この映画のすごいところはキャスティングと、俳優さんたちの鬼気迫る演技です。

まず登場人物が7割くらいおっさんなのが「見た目の花をまったく考えてないな!」という感じで潔くていいです。美しさよりリアリティを優先してます。

私は将棋はやらないんですが、それでも対局シーンの頭から能力を絞り出すような演技はすごかったです。「命を懸けている」という言葉が嘘ではないと思えます。

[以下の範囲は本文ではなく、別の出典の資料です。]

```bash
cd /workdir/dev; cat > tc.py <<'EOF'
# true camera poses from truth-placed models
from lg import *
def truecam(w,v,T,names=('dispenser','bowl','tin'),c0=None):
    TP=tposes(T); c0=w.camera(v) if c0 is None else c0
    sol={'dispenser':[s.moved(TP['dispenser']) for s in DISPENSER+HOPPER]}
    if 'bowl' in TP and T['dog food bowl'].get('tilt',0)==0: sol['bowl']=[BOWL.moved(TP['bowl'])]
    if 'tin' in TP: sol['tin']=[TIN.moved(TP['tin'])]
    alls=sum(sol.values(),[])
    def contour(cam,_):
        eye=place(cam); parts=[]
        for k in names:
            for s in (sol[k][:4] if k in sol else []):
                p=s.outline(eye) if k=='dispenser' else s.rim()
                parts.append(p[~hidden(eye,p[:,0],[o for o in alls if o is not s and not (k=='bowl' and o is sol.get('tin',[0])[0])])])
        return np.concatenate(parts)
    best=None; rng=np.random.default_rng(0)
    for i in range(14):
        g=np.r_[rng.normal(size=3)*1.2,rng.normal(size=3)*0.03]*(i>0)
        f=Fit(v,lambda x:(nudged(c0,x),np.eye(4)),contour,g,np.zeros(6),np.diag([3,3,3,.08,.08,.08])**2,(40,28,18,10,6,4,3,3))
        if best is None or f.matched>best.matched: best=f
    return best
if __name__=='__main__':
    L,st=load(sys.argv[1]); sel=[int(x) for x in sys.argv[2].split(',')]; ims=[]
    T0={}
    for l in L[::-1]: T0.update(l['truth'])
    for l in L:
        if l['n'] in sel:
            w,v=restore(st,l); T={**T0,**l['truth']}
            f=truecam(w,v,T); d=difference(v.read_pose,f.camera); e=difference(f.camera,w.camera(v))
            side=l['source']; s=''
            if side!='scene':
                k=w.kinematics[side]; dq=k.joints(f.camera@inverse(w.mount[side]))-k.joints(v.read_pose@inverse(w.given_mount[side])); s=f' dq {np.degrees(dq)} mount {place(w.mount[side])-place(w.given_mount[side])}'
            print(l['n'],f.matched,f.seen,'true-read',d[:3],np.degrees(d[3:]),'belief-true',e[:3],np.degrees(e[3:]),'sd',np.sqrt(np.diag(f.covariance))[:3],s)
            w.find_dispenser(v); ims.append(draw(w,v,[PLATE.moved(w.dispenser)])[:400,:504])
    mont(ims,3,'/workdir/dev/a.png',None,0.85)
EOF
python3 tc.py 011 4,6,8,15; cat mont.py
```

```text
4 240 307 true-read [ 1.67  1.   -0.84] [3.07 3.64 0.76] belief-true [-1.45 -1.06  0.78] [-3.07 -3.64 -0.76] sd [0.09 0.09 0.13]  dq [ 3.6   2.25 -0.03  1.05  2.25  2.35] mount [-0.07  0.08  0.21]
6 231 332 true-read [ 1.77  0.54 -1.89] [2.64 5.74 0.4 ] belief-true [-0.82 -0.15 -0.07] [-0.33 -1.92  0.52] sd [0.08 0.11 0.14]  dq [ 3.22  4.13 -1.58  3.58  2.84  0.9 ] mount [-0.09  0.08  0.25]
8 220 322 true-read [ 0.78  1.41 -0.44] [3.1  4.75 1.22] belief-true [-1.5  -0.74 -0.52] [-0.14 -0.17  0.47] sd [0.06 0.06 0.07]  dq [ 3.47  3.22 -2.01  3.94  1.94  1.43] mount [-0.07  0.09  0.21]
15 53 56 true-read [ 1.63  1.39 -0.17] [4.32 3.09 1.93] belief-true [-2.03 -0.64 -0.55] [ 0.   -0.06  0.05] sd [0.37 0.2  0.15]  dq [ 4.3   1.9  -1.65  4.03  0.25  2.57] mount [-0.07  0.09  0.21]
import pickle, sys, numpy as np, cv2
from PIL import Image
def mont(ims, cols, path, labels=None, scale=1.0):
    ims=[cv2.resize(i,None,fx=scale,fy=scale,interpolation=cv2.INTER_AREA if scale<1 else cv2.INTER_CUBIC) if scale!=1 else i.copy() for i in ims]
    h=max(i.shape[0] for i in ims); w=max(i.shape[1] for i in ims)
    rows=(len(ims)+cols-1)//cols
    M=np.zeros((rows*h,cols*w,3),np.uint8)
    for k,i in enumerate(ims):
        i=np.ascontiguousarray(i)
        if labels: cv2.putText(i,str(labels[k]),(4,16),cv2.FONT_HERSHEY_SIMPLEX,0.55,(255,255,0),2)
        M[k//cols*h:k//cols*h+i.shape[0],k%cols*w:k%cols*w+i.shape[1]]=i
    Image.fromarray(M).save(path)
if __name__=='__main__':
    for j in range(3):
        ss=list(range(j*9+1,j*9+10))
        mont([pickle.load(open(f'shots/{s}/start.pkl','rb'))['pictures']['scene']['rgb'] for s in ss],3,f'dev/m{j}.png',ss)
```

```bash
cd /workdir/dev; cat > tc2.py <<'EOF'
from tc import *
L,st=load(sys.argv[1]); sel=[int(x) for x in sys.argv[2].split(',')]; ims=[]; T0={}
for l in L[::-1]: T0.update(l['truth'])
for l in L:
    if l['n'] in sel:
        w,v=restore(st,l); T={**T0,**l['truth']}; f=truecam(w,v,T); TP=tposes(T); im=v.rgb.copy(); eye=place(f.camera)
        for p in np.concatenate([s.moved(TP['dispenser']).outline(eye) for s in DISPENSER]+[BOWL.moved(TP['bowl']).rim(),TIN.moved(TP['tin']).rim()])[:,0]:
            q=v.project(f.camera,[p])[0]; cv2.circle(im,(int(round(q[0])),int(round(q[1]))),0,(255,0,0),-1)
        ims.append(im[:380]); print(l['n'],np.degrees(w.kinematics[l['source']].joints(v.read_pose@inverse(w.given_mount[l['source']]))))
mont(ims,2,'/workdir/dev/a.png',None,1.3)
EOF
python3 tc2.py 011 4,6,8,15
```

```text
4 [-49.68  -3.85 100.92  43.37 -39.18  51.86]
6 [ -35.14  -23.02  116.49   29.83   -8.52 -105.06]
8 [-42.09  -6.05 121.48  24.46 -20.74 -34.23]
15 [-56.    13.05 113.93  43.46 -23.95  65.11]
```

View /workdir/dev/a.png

特に羽生さんは見た目がそっくりすぎる……。同じ映画館に来た人も帰りに「そっくりだったね」って言ってたので私だけではないと思います。

俳優さんたちの努力が見える映画でした。

 

もっと将棋のシーンをやってくれ

しかしはっきり言ってしまうと、話の構成は微妙でした。

嫌だったのは対局シーンの途中でいきなり関係のないシーンが入ってくることです。もっと対局シーンが見たいのに……将棋映画なのに……。

一つ一つのシーンは美しいのに、それぞれのつながり方がいまいちで、映画のどの部分を見てほしかったのかよくわからなかったです。

もっと羽生さんとの最後の対局までに話を盛り上げてほしかったです。最後の対局はよかったけれど……。

話自体は圧倒的に原作のほうが面白いですね。

 

まとめ

俳優さんのすごさを見る映画です! 話が知りたいだけなら原作を読んでいたほうがいいと思います。

俳優もしくは将棋に興味のある人以外は見なくてもいいかなという感じです。